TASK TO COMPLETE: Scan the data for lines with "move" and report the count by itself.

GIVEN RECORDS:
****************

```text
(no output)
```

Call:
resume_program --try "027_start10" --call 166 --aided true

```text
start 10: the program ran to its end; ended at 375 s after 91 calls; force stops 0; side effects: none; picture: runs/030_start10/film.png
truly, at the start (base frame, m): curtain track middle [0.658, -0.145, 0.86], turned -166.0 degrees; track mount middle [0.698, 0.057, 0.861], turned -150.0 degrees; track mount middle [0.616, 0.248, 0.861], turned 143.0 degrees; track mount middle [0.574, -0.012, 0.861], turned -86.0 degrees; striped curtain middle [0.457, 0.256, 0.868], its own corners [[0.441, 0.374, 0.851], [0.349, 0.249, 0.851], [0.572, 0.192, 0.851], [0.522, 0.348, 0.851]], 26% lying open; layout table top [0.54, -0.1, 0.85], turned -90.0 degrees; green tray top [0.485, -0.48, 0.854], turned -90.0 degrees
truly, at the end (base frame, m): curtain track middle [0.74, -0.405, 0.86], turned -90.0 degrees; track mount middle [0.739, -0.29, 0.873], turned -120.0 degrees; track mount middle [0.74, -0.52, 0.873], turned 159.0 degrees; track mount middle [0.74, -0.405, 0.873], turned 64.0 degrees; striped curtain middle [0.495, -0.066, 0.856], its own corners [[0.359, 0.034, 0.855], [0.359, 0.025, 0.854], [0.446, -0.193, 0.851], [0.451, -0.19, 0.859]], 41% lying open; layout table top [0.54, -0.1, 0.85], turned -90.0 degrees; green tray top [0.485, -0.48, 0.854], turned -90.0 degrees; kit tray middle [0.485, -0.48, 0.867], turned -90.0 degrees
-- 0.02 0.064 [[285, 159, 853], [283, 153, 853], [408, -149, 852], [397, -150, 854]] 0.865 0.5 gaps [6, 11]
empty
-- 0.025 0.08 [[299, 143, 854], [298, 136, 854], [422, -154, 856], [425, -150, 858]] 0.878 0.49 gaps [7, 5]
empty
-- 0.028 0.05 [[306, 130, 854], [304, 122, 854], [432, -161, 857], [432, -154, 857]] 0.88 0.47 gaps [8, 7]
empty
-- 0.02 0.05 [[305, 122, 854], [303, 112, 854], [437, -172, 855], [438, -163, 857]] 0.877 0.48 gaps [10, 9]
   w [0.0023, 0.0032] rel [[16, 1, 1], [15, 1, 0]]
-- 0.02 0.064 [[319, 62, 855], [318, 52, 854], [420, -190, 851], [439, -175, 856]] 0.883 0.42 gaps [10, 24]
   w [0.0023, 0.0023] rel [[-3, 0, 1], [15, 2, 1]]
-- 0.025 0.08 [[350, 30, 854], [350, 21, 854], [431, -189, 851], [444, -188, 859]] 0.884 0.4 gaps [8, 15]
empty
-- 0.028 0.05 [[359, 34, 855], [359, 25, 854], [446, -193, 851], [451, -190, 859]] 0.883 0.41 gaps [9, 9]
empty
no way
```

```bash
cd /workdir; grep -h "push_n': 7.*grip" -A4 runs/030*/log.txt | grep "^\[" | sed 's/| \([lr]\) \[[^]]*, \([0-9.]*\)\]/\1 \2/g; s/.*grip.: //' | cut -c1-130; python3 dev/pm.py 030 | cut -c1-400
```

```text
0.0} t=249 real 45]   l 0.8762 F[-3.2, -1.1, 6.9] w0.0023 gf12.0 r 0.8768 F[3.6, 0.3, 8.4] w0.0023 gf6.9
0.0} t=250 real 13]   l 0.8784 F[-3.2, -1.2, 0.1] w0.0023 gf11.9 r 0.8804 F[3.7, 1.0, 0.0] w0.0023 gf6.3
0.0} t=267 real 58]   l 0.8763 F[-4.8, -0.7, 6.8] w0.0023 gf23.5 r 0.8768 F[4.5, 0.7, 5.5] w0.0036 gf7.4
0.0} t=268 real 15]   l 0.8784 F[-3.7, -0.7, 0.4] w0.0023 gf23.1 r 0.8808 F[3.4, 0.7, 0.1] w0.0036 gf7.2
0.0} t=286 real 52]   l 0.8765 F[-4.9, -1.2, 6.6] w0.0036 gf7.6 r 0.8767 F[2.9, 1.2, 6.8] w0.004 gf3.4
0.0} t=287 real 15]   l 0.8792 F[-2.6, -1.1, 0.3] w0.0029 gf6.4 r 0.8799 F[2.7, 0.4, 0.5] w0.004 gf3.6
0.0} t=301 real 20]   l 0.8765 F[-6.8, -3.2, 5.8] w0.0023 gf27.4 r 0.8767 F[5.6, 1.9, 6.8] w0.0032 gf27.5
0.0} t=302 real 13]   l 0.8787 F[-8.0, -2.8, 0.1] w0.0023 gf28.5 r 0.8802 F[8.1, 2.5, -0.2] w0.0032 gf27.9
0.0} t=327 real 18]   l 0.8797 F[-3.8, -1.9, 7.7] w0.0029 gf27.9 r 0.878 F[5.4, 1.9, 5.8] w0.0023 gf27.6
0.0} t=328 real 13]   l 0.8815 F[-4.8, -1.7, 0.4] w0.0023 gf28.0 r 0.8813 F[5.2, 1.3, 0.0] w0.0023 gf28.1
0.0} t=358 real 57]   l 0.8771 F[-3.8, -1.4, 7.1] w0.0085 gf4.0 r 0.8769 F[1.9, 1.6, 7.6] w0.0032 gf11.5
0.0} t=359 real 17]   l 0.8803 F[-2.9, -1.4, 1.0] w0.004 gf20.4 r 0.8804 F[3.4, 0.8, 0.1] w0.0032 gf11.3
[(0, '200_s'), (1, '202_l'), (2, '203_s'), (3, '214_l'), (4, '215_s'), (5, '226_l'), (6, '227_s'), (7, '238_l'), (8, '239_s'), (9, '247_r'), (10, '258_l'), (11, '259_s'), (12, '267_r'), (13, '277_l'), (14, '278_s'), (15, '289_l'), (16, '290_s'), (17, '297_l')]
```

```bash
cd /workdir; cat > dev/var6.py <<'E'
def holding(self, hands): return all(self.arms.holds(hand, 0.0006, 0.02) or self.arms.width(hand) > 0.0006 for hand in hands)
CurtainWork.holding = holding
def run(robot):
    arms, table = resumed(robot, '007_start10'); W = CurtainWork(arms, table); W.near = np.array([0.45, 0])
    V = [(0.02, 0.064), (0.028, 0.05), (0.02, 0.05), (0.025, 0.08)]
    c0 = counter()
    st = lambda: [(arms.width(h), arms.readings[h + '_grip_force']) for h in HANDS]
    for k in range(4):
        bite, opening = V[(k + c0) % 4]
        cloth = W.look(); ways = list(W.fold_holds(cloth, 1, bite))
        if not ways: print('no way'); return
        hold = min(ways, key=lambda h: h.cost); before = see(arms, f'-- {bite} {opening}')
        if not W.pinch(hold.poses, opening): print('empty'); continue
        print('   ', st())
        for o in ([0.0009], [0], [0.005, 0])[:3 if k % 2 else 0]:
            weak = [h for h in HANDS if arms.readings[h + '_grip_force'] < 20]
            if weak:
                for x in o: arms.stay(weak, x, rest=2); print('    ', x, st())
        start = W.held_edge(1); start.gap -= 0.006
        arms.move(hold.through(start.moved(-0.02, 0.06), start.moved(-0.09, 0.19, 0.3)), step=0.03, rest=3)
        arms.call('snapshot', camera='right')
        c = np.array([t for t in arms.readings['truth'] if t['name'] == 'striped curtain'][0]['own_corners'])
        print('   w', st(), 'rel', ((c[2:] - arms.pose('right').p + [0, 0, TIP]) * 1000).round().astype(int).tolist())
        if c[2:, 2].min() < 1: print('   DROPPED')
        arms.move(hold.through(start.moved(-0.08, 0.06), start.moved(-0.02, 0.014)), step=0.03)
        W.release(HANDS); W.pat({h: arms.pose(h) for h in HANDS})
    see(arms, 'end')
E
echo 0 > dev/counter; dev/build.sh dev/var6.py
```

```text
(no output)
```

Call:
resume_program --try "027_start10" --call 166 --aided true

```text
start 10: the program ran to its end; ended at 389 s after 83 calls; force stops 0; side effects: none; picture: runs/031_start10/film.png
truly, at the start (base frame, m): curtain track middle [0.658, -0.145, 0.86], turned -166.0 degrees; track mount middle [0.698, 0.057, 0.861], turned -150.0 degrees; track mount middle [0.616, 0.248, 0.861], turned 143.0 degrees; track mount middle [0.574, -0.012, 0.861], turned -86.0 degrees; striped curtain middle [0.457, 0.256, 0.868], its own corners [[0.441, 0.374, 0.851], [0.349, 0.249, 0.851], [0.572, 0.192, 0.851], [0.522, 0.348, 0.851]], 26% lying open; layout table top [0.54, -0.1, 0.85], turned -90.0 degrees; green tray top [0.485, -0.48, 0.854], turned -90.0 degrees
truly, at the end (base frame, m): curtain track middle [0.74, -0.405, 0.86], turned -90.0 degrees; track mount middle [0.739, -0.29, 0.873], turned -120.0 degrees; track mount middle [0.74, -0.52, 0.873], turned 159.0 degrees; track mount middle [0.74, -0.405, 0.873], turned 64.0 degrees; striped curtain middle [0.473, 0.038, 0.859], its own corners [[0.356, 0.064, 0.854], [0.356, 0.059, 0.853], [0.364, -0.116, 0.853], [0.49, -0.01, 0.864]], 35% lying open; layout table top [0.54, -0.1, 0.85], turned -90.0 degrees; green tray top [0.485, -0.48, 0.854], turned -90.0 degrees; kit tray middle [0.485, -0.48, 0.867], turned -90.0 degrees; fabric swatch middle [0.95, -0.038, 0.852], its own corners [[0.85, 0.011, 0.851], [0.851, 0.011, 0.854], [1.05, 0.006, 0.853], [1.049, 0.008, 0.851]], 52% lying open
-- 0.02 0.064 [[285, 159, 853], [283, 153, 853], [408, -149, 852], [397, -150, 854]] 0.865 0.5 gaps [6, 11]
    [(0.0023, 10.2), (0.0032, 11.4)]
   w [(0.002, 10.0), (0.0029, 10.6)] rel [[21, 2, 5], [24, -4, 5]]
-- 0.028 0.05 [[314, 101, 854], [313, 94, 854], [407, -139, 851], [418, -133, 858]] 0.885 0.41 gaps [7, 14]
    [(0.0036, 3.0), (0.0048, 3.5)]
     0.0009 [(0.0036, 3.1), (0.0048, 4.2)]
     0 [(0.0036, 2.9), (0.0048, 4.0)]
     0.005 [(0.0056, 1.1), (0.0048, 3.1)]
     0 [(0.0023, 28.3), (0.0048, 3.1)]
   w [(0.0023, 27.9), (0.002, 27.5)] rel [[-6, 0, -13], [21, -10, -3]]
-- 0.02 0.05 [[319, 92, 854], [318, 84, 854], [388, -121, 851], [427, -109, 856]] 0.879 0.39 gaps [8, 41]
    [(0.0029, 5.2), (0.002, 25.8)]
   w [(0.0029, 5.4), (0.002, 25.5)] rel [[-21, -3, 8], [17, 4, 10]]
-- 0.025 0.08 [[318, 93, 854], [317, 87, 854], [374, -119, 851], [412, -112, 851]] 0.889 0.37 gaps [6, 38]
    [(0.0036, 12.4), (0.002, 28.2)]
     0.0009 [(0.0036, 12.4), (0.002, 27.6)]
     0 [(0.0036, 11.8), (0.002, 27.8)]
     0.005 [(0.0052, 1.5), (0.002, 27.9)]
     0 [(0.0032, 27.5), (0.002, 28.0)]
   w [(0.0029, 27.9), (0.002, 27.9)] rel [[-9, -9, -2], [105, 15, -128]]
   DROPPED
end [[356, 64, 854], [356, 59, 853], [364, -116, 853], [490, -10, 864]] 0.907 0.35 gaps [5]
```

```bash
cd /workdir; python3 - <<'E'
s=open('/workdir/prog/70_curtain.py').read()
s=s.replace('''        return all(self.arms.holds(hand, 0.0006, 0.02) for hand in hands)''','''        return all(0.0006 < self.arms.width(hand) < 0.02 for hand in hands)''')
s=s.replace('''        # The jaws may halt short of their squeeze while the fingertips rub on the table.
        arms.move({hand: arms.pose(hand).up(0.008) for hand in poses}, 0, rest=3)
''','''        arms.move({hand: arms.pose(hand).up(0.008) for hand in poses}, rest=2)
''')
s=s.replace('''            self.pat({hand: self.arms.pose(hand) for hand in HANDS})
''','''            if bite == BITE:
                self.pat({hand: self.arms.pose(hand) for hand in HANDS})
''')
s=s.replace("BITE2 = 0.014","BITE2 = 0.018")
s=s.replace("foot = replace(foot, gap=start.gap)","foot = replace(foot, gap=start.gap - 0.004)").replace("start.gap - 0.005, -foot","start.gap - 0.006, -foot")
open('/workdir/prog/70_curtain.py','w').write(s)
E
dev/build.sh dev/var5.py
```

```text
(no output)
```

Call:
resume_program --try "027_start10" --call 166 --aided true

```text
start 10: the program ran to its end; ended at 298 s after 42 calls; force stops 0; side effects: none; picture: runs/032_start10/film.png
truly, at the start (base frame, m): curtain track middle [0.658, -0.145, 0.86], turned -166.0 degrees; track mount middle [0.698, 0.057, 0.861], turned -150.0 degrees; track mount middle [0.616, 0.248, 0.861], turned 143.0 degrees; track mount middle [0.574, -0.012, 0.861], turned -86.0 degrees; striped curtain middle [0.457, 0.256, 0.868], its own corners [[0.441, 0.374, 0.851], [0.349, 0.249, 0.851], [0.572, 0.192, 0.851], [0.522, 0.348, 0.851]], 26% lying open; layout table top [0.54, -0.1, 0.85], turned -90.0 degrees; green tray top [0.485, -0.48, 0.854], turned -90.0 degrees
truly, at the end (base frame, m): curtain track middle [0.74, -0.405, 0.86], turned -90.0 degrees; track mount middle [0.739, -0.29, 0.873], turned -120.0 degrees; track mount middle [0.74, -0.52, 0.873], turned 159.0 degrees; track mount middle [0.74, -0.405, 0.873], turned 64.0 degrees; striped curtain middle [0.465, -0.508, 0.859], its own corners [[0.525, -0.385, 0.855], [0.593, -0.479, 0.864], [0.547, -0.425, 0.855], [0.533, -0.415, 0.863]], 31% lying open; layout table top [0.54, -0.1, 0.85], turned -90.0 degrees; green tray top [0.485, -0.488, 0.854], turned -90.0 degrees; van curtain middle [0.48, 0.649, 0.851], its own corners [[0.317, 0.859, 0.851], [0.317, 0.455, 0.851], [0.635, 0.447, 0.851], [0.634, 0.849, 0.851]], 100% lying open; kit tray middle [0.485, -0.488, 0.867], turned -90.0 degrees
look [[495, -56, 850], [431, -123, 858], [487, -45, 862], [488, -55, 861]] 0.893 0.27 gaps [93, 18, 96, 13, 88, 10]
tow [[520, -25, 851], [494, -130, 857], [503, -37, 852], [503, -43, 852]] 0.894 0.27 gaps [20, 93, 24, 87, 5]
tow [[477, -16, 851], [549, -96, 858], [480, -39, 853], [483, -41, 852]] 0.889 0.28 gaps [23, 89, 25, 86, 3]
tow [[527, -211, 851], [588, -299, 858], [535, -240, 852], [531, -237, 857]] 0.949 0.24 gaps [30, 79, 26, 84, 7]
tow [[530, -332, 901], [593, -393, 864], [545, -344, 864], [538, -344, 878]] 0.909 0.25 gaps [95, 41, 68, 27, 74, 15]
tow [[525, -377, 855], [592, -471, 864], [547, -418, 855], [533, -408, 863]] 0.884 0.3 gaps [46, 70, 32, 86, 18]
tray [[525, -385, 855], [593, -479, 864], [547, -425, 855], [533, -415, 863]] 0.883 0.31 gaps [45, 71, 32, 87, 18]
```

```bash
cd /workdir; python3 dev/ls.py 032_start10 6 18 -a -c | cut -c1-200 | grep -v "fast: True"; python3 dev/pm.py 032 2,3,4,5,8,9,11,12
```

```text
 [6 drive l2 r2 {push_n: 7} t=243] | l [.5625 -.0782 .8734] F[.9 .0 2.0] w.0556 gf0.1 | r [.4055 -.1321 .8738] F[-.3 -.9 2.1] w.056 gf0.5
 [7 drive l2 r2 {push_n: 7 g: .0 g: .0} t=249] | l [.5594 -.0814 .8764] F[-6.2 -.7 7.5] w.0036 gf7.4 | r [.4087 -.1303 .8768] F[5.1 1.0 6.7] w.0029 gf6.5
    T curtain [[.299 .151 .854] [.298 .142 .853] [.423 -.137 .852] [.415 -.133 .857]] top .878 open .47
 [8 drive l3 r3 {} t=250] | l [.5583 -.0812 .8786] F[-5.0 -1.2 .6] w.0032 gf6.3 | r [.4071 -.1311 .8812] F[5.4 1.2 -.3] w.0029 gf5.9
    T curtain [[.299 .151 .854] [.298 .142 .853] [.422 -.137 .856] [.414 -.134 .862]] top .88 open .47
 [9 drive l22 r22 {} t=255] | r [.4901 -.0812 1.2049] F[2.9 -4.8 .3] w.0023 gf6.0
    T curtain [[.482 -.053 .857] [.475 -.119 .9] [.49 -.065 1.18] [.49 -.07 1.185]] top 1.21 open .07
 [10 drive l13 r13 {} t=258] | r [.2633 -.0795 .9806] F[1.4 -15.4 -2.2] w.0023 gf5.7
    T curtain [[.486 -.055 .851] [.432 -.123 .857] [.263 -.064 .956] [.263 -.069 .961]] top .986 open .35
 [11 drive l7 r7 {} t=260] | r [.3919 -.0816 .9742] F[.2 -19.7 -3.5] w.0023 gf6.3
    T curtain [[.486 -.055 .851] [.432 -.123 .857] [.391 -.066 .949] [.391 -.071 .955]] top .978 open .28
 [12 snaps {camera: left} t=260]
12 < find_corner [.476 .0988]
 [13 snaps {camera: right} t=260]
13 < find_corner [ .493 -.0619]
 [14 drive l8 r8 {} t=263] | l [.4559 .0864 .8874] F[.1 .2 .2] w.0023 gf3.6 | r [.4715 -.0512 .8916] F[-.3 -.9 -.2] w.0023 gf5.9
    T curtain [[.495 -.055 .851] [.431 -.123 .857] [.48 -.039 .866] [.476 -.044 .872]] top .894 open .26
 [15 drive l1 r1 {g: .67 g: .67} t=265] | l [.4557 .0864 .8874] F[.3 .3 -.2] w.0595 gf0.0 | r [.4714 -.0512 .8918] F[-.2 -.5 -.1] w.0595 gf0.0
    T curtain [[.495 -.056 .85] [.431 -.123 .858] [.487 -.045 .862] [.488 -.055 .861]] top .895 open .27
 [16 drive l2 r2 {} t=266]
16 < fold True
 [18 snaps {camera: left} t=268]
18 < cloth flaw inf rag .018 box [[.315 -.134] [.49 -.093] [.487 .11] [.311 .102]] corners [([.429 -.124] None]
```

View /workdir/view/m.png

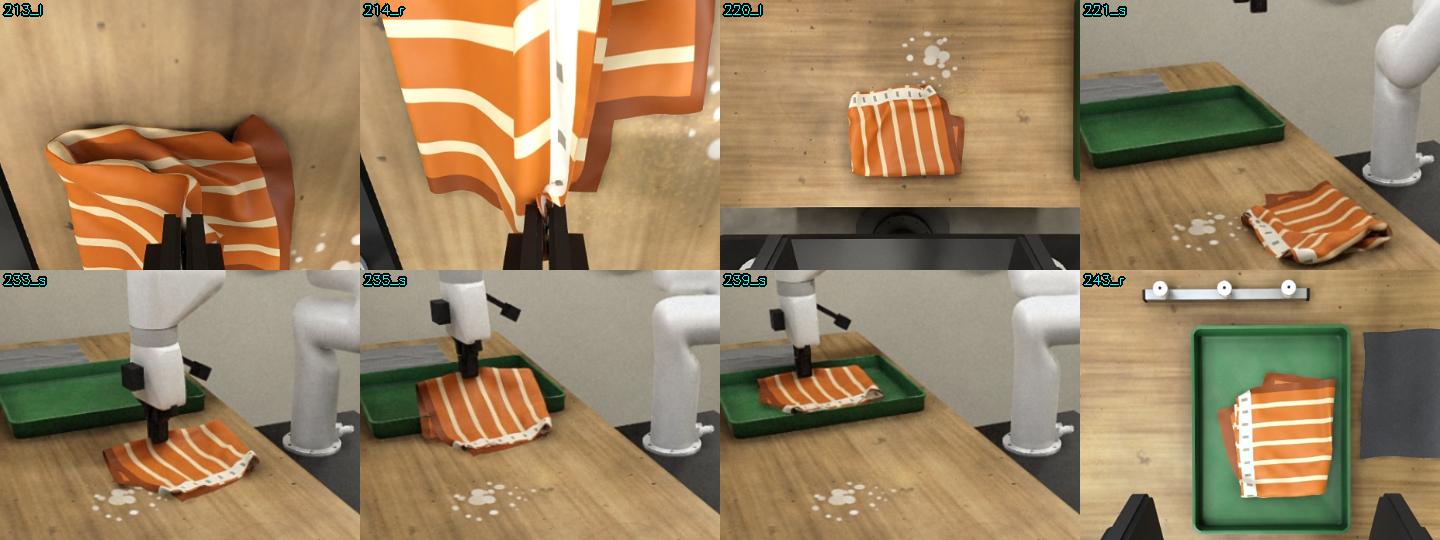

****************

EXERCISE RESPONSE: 4